Almere Natuur

Dé blog over de Almeerse natuur


1 reactie

Eksterplaag

kop-eksterIk val maar meteen met de deur in huis: eksters roven merelnesten. En mussennesten, en jonge koolmeesjes. Er zijn maar weinig vogelsoorten die zo een slechte reputatie hebben als de ekster. Met zoveel eksters in de stad, kan het niet anders dan dat de merels daar onder leiden, toch?

Meten is weten en daarom worden al tientallen jaren de vogels in Nederland geteld. Zien we in die tellingen ook dat de ekster toeneemt en de zangvogels af? En leveren die tellingen daarmee het bewijs van een groot effect van eksters op de zangvogelpopulatie? Dat is wellicht te simpel. Een waargenomen afname van de ene soort hoeft niet het gevolg te zijn van de toename van een ander. Met andere woorden, is het verband wel causaal? Mooi voorbeeld: je kan de aantallen in Nederland broedende ooievaars in een grafiek zetten met het aantal geboortes van de mensen (1900-1980). Sinds de Ooievaar afneemt (vanaf de jaren ’60) neemt ook het aantal geboortes af! Maar – en dat hoef ik u eigenlijk niet te vertellen, toch – het zijn niet de ooievaars die het aantal geboortes onder de Nederlanders bepalen. Het is de “welvaart” die zorgde dat de ooievaarpopulatie afnam en diezelfde welvaart die zorgde voor kleinere gezinnen.
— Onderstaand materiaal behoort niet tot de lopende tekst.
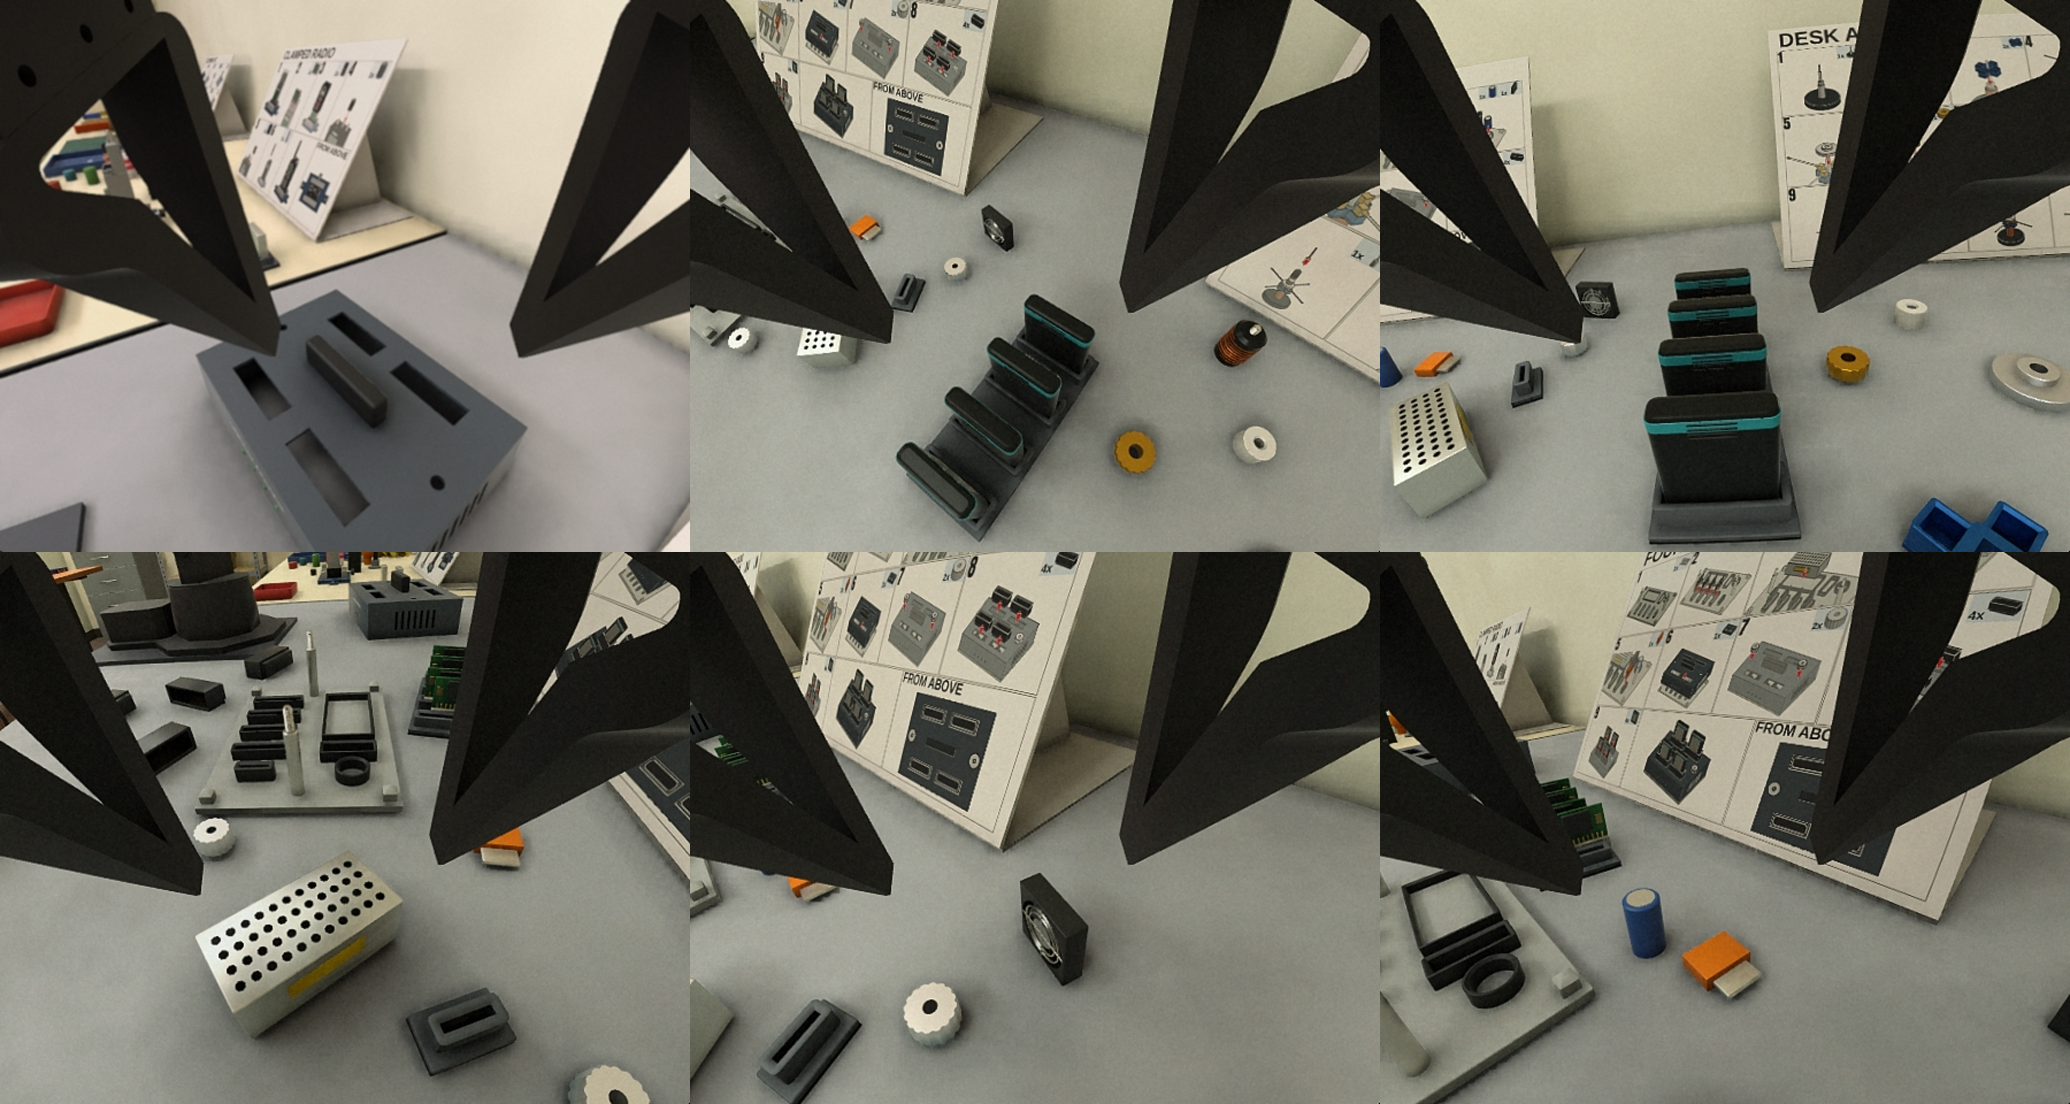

En dan de tellingen. De landelijke trend van de ekster is eigenlijk al jaren stabiel (bron: SOVON) en die van de merel groeiend. Koolmees? Groeiend. Huismus? Afname. Als we inzoomen op de steden zien we een ander beeld. De ekster neemt daar toe. Maar ook de huismus neemt (weer) toe, de aantallen koolmees zijn stabiel en de merel laat een (matige) afname zien. Zo eenduidig is dat dus allemaal niet. Als de ekster verantwoordelijk is voor die afname van merels, waarom dan niet voor die andere soorten? En waarom zien we dat dan alleen in de stad?

Een merel kan drie legsels per jaar produceren met elk gemiddeld vier eieren. Als alles groot komt levert dat in één jaar tijd 12 jongen op. Met een gemiddelde leeftijd van 5 jaar is dat 70 jongen voor dat ene paar. En als al die jongen ook weer jongen produceren wordt wel duidelijk dat de aantallen de pan uit vliegen. Aan het eind van het tweede jaar zijn dat al 100 vogels en in jaar 7 anderhalf miljoen merels in de straat. Denk eens even in wat die driekwart miljoen zingende merelmannen in de straat met onze nachtrust zou doen! Tuurlijk loopt dat zo een vaart niet. Ze leggen zo veel eieren omdat er ook veel sneuvelen. Uit het nest gevallen jonkies zijn prooi voor egels, er sneuvelen vogels in het verkeer, sperwers verorberen merels en dus ook die ekster. En vlak vooral de huiskatten niet uit.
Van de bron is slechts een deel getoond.